An unexpected backer
Some municipalities in Colorado, including Denver, have tried to encourage a shift from gas to electric heating using efficiency standards and codes, but have stopped short of banning gas hookups in new building construction like dozens of cities on the West Coast.
At the same time, the Colorado Public Utilities Commission is considering new rules that would put the cost of a new gas hookups onto the homeowner or business. Currently, those costs are split between the property owner and the utility, which is “effectively a subsidy from all the other existing ratepayers to expand the gas distribution network,” Smyth said. “And that’s a problem if we are trying to move away from, at the very least, expanding the gas network.”
While milder than the prohibition on new gas hookups seen elsewhere, the policy direction is trending towards electrification in Colorado. This is what the front group Coloradans for Energy Access — including one surprising member — is fighting.
Xcel Energy, a Minnesota-based electric and gas utility, is among the ranks of Coloradans for Energy Access. The investor-owned utility has assets across eight Midwestern and Western states, with a particularly large presence in Colorado.
Smyth explained that it would make sense for gas-only distribution companies, such as Atmos Energy, to wage an all-out campaign to prevent electrification. But Xcel Energy has both gas and electricity assets. Any business they lose on gas sales could easily be made up in increased electricity sales. Nevertheless, Xcel joined the front group at a time when the utility is simultaneously requesting a 13 percent rate hike for its gas sales from the Colorado Public Utility Commission.
Participation in a gas front group risks tarnishing the renewables-friendly image Xcel has cultivated. Last year, it pledged to cut greenhouse gas emissions by 85 percent by 2030, from a 2005 baseline, and has put in place a formula for executive compensation that is tied to decarbonization, which distinguishes Xcel from other utilities.
It is even a member of the Colorado Beneficial Electrification League, a coalition of municipal governments and utilities in the state that promote electrification in buildings and industrial facilities.
“Xcel legitimately has some strong claims for climate leadership. We are pretty critical of utilities that try to greenwash their climate goals, and Xcel has done that as well. But they have actually done some things that are pretty good,” Smyth said, noting the “strong 2030 goal” of cutting emissions by 85 percent.
In January 2022, Xcel’s ESG (environmental, social, governance) presentation to investors went to great lengths to position the utility as a climate champion. The company spends nearly 50 slides talking up its progress on renewable energy, electric vehicles, diversity in the workplace, and its safety record.
“Their pitch to investors, their message to Wall Street is: ‘We are leading on climate.’ Wall Street investors are increasingly interested in that,” Smyth said.
This is a narrative that seems to have worked for Xcel. “What we’ve been able to demonstrate, and good news is other people are following now, was that renewable energy done at scale with the right public policy can actually save customers money, improve the environment and offer a great investment opportunity for our company,” Xcel’s outgoing CEO Benjamin Fowke said in an interview with S&P Global Market Intelligence in August 2021, the month he retired from the company.
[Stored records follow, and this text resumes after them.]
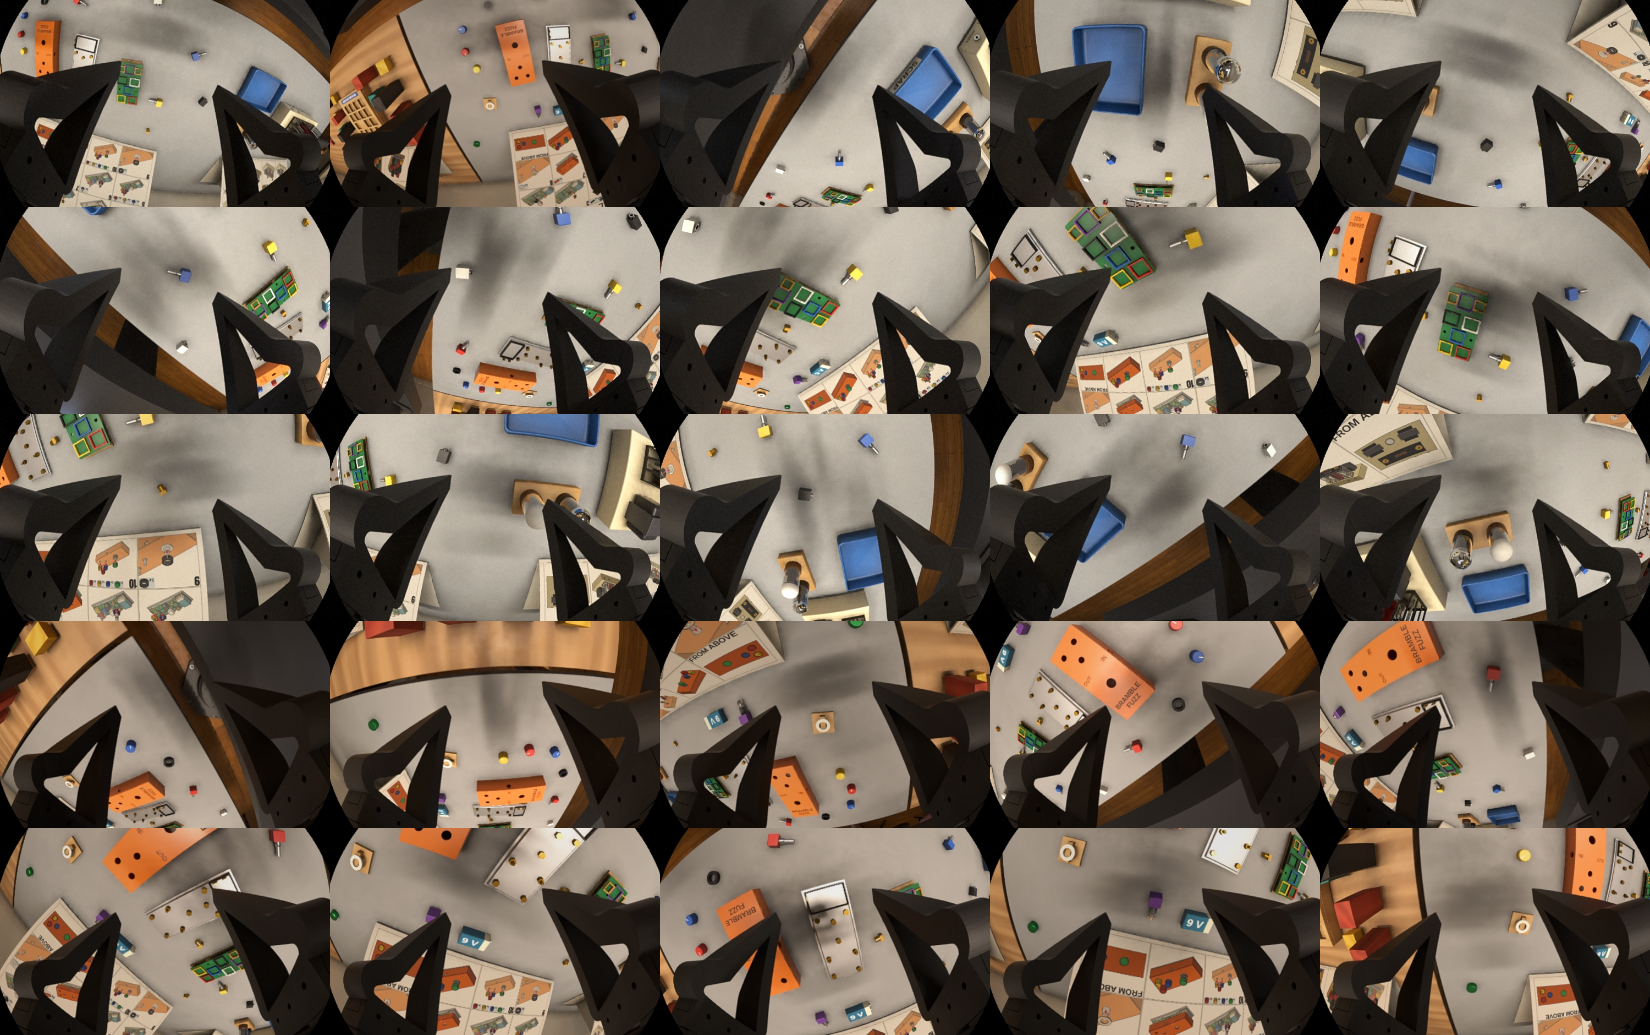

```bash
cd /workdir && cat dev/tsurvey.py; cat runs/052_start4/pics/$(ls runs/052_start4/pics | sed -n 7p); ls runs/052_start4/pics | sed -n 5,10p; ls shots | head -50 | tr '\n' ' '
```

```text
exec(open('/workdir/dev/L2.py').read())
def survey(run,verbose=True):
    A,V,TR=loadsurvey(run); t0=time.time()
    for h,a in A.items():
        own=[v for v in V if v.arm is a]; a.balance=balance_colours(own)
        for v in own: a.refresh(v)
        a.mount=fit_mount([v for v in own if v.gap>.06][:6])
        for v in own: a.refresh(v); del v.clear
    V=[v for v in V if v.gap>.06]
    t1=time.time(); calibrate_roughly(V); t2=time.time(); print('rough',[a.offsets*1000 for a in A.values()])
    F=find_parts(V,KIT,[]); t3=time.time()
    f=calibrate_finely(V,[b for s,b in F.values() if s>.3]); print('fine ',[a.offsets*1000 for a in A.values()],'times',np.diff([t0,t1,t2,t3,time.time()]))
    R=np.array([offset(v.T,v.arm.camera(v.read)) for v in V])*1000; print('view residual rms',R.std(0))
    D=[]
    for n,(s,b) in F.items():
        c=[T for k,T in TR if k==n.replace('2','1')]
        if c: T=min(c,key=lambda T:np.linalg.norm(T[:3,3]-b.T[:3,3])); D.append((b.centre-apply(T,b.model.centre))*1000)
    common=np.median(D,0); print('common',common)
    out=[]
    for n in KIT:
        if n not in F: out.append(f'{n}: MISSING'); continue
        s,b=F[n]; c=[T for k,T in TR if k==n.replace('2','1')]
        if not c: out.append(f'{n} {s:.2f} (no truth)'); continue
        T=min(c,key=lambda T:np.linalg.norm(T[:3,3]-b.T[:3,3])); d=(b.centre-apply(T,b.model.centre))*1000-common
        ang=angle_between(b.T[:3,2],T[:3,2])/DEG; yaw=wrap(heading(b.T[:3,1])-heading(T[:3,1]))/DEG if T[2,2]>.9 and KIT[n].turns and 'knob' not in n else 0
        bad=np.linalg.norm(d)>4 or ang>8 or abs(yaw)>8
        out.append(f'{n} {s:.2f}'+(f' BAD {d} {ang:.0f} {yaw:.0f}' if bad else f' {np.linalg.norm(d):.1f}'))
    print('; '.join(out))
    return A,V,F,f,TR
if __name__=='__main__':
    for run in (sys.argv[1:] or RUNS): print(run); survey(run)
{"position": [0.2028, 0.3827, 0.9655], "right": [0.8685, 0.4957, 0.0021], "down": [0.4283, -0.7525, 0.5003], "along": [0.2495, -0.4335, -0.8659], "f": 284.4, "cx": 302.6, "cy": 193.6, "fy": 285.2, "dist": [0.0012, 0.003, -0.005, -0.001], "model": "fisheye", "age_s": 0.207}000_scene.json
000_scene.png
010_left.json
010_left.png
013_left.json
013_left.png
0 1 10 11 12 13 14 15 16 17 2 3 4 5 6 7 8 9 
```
Xcel’s stock more than tripled over the ten-year period Fowke was at the helm, from $22 per share to nearly $70 per share. He partly attributed the company’s strong performance to its leadership on clean energy.
Neither Xcel Energy nor Coloradans for Energy Access responded to requests for comment.
Being at the forefront of the energy transition is “a big, big topic in the utility investment world,” Smyth continued. “And Xcel has had a very strong claim to be leading that.”
But, Smyth warned, Xcel’s support for a group that is spreading misinformation in an effort to slow electrification “seriously undermines that clean energy image that they fostered deliberately for the last several years.”